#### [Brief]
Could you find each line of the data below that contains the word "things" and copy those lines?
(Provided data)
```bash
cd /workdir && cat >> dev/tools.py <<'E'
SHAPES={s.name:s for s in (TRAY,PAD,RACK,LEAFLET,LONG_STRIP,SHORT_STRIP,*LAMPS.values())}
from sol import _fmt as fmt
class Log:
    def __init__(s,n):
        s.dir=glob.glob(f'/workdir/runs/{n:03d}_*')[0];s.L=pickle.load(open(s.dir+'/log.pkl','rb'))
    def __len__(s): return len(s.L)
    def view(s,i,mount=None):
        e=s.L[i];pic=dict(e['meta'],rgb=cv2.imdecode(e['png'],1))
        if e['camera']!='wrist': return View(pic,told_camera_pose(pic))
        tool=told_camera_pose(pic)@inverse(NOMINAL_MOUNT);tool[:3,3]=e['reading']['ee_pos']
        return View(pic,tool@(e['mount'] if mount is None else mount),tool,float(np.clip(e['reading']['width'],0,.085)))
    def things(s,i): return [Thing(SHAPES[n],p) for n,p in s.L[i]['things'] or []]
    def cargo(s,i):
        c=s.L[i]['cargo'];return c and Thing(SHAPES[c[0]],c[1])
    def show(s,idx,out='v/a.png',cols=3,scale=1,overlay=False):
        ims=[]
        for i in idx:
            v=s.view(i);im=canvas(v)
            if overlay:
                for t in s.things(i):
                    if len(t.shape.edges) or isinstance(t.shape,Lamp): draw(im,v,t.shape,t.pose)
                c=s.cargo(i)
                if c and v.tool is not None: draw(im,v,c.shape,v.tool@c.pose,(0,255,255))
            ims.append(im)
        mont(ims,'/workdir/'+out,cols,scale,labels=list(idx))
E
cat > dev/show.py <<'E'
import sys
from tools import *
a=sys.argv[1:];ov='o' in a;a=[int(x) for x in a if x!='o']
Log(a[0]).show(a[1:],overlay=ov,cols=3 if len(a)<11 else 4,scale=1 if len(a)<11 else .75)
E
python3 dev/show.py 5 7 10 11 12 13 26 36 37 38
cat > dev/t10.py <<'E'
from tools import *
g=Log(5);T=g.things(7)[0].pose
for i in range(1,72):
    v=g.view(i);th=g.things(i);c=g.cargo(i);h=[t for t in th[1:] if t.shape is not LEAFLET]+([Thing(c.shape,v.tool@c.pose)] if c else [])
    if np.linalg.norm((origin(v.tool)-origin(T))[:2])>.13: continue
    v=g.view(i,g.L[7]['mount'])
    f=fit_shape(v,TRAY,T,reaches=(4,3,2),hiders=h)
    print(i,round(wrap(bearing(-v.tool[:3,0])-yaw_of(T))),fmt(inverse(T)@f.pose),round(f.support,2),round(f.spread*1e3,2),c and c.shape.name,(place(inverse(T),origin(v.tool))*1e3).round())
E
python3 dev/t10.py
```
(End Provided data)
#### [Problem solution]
    def things(s,i): return [Thing(SHAPES[n],p) for n,p in s.L[i]['things'] or []]
                for t in s.things(i):
g=Log(5);T=g.things(7)[0].pose
    v=g.view(i);th=g.things(i);c=g.cargo(i);h=[t for t in th[1:] if t.shape is not LEAFLET]+([Thing(c.shape,v.tool@c.pose)] if c else [])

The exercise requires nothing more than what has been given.